Developmental analysis of AcH3 and AcH4 association at the 3′ RR. ChIP assays were performed on chromatin from the MEL cell line (A), 18-81 pre-B cell line (B), A20 mature cell line (C), and MPC11 plasma cell line (D). No antibody and IgG serve as experimental controls. While β-globin and CAD (the gene encoding carbamoyl-phosphate synthetase II [EC 6.3.5.5], aspartate transcarbamylase [EC 2.1.3.2], and dihydroorotase [EC 3.5.2.3]) serve as positive controls, Eμ is used as a negative control in the MEL cell line. CAD and the β-globin gene are used as a positive and a negative control for histone acetylation, respectively, in B cells. The primers used are indicated next to relevant gels. Shown are serial (1:3) dilutions of input and IP samples for the semiquantitative PCR analysis. The signal for hs1,2 in the input of MPC11 is absent due to a technical error.

FIG. 3.

Association of AcH3 and AcH4 at the 3′ end of the Igh locus in mouse primary pro-B-cell and splenic B-cell populations and a pre-B-cell line. Shown are real-time PCR analyses of a ChIP done with anti-AcH3 and with anti-AcH4 on pro-B cells isolated from the bone marrow of a RAG1-deficient mouse (A), the 3-1 pre-B-cell line (B), and splenic B cells (C). The primers used are indicated below the histogram bars. Data are plotted as a numerical comparison of signal in immunoprecipitated samples to that detected in the input, as described in Materials and Methods. A gray swath represents the 3′ RR extending from hs3A to hs4.

FIG. 4.

Reciprocal association of di-me K4 H3 and di-me K9 H3 at sequences flanking the extended 3′ RR and real-time PCR analysis of di-me K4 H3 and di-me K9 H3 modifications.

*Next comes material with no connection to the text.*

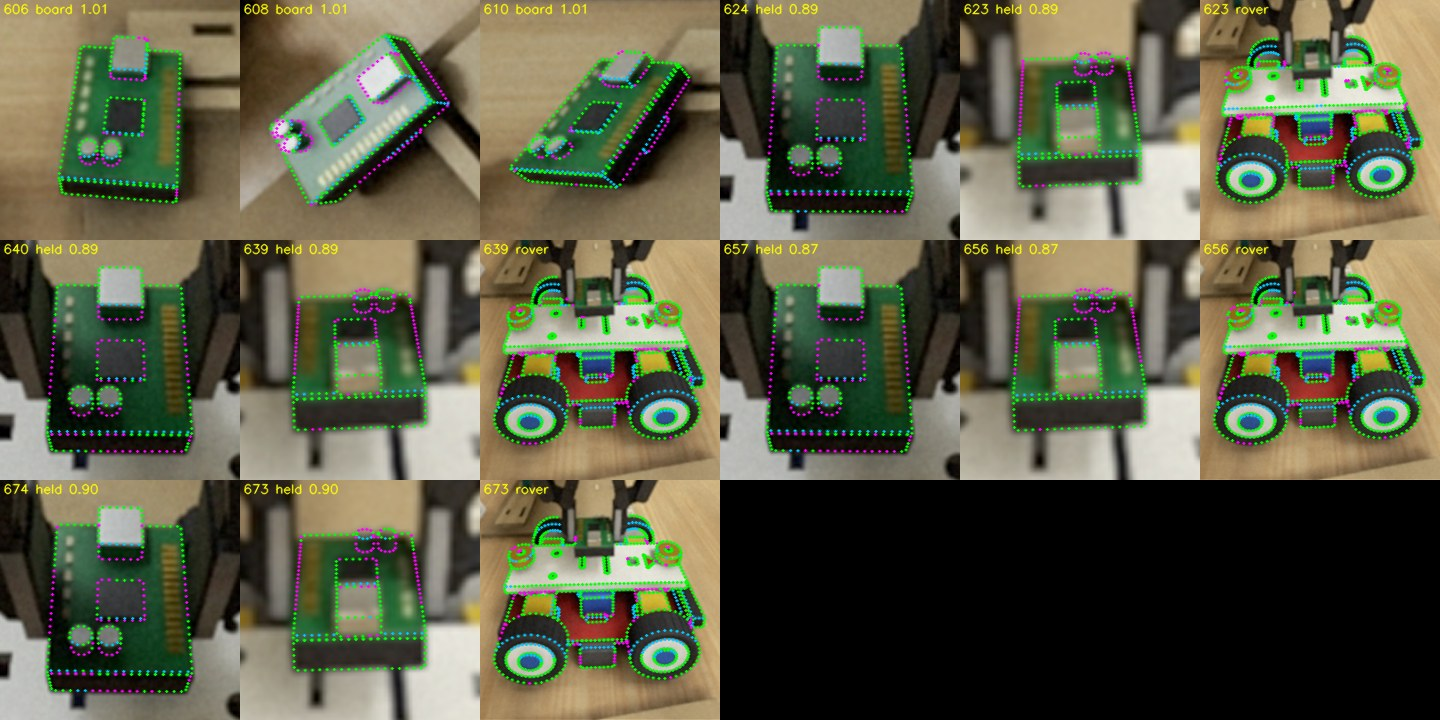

Shown is the enrichment of di-me K4 H3 in pro-B cells (A) and in splenic B cells (B) and the enrichment of di-me K9 H3 in A20 cells (C) and in splenocytes (D).

FIG. 5.

Histone H3 and H4 acetylation as well as di-me K4 H3 at the Igh 3′ RR in cells undergoing CSR. ChIP assays with antibodies to AcH3, AcH4, and di-me K4 H3 were performed on freshly isolated splenic B cells (A) or after LPS stimulation for 48 h (B).

FIG. 6.

Identification and analysis of CTCF sites in the region downstream of hs4. (A) In-scale schematic of the 3′ RR showing 30 consecutive overlapping DNA fragments (fragment numbers intermittently indicated) used for EMSA. EMSA identified CTCF binding sites associated with hs4, hs5, and the region downstream of hs6, i.e., hs7. F, free DNA probe; C, control TnT reaction with luciferase template; ZF, 11 zinc finger region of CTCF; FL, full-length CTCF. (B) Assessment of insulator activity of hs5 and the region containing strong CTCF binding sites (hs7) (see Materials and Methods for exact fragments tested) by using a stable transfection assay that measures Neo^R colonies. The number of colonies detected with the construct containing both the T-cell receptor enhancer and the promoter ranged from ∼130 to 180 in different experiments. We set this number at 100 and normalized all the other data accordingly. BB identifies the BEAD-1 insulator and is used as a positive control.

FIG. 7.

ChIP analysis of CTCF binding in 3′ RR in 63-12 pro-B cells (A), 18-81 pre-B cells (B), and resting and LPS-stimulated normal B cells (C). The horizontal line above the x axis represents the highest level of signal detected with normal IgG.